The UK financial services industry has yet again blotted its copybook. This time HSBC's name has been added to the "wall of shame".

The Financial Services Authority (FSA) have fined HSBC £10.5M, and ordered it to pay £30M in compensation, for mis-selling investment products to elderly customers needing long term care.

The FSA said that between 2005 and 2010, a subsidiary of HSBC, NHFA (previously known as the Nursing Home Fees Agency) advised 2,485 customers to invest in investment bonds, and other asset-based products, to fund long-term care costs.

The average age of these customers was 83, a sample review suggested that almost 90% of these cases were mis-sold.

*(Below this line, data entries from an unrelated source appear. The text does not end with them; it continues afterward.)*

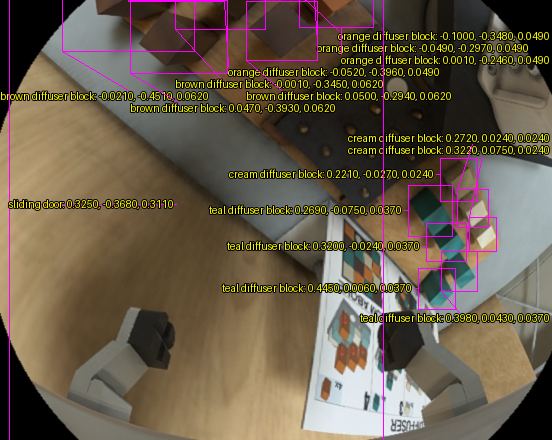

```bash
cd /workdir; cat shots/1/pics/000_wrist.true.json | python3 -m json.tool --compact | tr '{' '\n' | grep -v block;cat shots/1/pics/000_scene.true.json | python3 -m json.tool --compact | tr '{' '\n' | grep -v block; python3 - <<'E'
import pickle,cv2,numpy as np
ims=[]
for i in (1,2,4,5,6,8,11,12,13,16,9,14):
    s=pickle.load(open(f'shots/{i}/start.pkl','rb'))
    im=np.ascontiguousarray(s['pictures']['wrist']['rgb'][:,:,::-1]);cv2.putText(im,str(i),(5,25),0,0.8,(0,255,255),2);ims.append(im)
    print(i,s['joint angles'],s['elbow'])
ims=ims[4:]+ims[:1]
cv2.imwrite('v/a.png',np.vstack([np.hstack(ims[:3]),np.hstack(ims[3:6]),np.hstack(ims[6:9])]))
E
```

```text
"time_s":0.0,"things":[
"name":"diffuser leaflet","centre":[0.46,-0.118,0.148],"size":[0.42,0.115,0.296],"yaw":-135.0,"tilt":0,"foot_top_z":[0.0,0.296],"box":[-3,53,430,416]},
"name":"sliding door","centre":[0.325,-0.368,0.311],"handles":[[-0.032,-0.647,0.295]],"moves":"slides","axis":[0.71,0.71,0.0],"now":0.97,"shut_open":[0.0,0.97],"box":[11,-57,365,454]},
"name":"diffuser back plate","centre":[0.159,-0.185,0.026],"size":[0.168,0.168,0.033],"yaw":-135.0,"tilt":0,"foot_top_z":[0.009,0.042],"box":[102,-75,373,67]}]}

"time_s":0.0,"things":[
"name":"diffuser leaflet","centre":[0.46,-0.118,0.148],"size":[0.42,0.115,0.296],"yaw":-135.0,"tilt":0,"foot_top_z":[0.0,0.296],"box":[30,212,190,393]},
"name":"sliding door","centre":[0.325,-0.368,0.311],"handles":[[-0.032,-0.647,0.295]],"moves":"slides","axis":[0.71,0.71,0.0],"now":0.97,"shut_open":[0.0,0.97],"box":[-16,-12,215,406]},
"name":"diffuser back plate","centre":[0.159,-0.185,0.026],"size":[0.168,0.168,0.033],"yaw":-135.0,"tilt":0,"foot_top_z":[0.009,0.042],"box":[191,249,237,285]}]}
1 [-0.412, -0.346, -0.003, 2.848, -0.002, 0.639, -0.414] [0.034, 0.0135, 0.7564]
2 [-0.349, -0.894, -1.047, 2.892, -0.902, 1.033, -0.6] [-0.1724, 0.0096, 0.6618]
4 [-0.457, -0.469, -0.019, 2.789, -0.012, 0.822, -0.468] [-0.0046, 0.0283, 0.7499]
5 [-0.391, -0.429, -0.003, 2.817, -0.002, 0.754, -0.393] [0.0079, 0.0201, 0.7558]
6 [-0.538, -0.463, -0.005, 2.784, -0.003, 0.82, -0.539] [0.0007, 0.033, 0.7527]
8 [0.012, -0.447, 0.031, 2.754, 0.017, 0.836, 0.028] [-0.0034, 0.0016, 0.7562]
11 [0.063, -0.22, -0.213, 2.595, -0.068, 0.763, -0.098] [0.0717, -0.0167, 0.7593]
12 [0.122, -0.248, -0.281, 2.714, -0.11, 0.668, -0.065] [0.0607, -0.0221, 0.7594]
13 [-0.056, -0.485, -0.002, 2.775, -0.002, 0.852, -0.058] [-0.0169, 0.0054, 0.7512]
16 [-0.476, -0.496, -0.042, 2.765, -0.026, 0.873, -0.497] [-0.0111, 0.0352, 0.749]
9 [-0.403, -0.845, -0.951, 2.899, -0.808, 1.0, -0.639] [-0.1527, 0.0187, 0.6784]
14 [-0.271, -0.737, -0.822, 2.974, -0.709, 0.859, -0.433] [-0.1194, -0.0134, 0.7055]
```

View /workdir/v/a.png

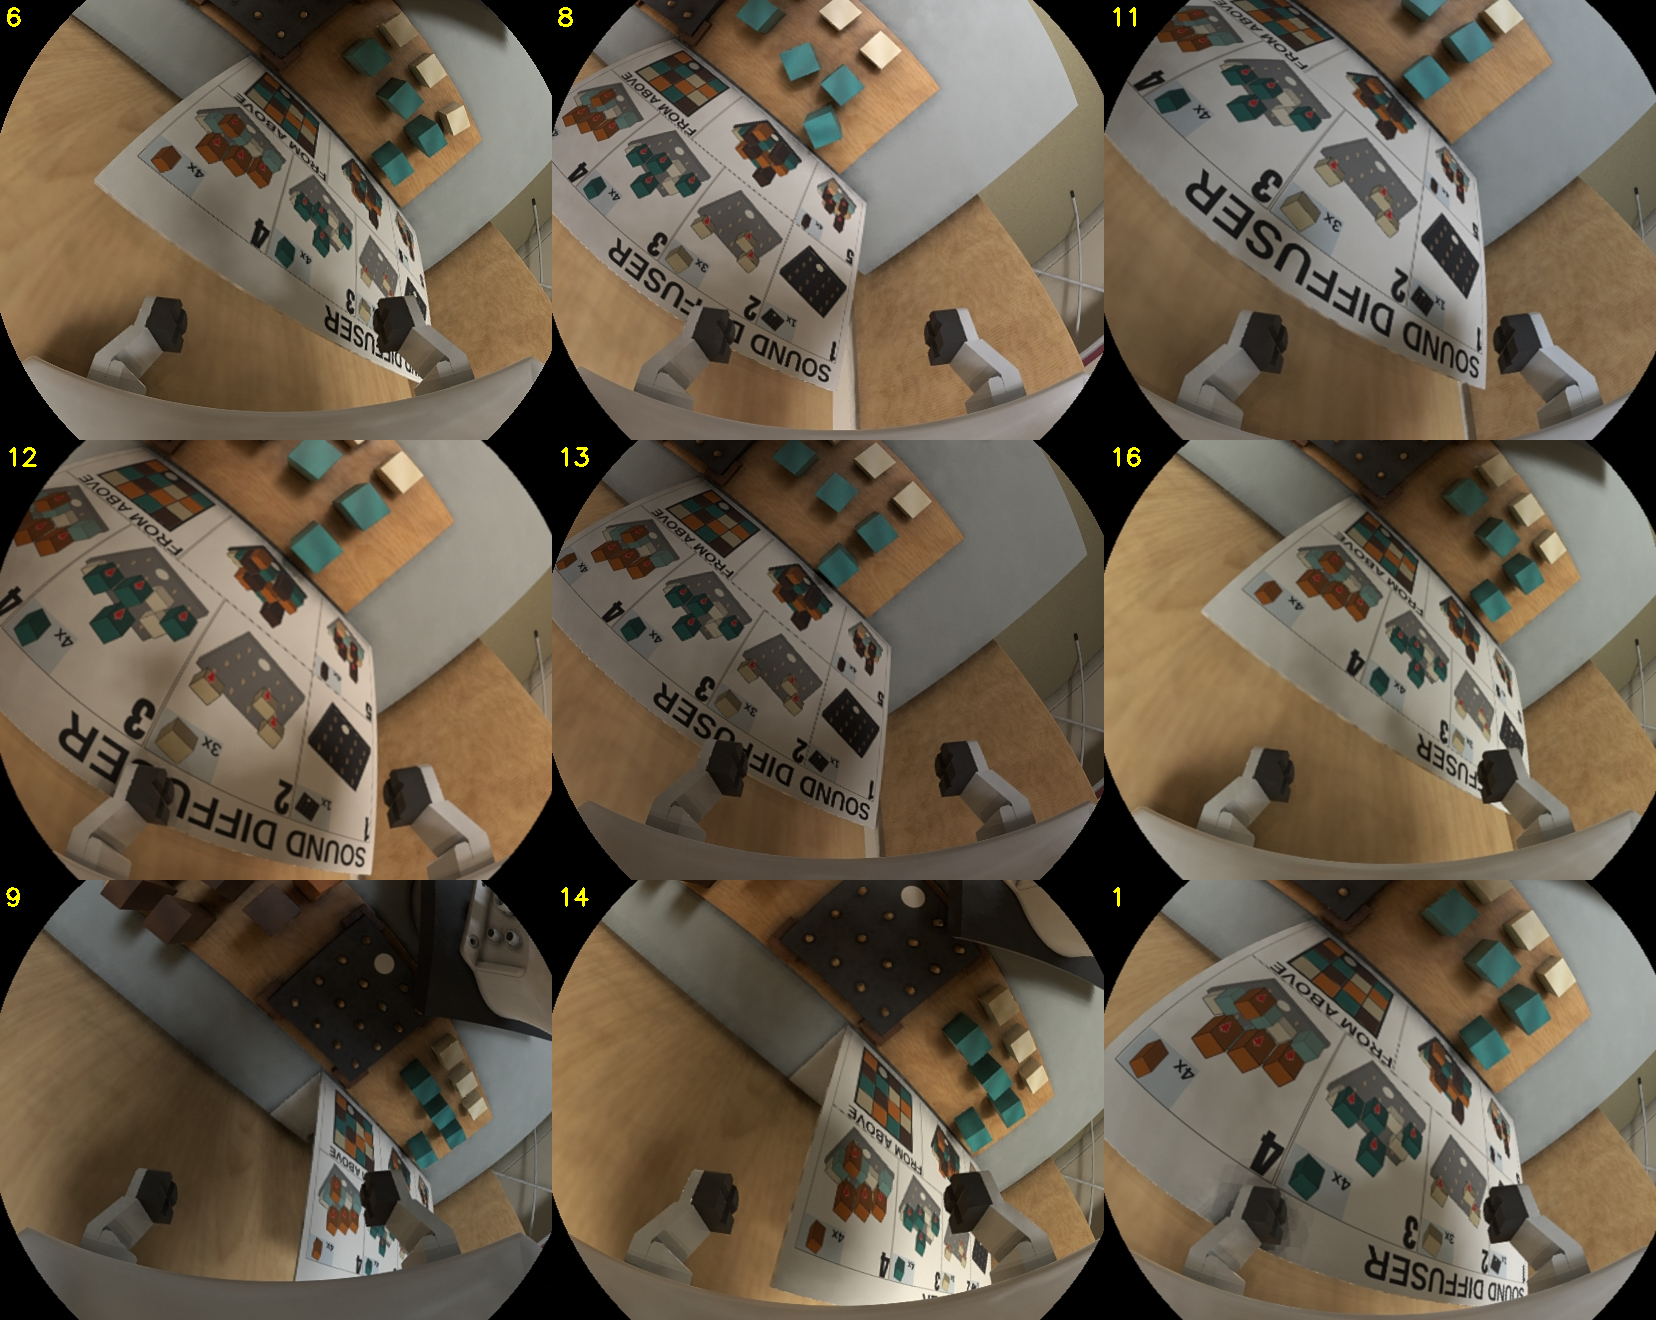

The average amount invested per customer was about £115K.

The FSA ruled that this advice was unsuitable, because these products were designed to be held for a minimum of five years. However, many of these customers were not expected to live this long!

Coupled with the disgraceful mis-sale of this unsuitable product was the fact that the product had charges.

The Telegraph quotes Tracey McDermott, acting director of enforcement and financial crime said:

"NHFA was trusted by its vulnerable and elderly customers, It breached that trust to sell the unsuitable products. This type of behaviour undermines confidence in the financial services sector.

This penalty should serve as a warning to firms that they must have the right systems and controls in place to manage and identify risks when they acquire new businesses. A failure to do so can lead not only to detriment to their customers but to significant reputational and regulatory cost."

Well done HSBC for "enhancing" the reputation of Britain's financial services industry!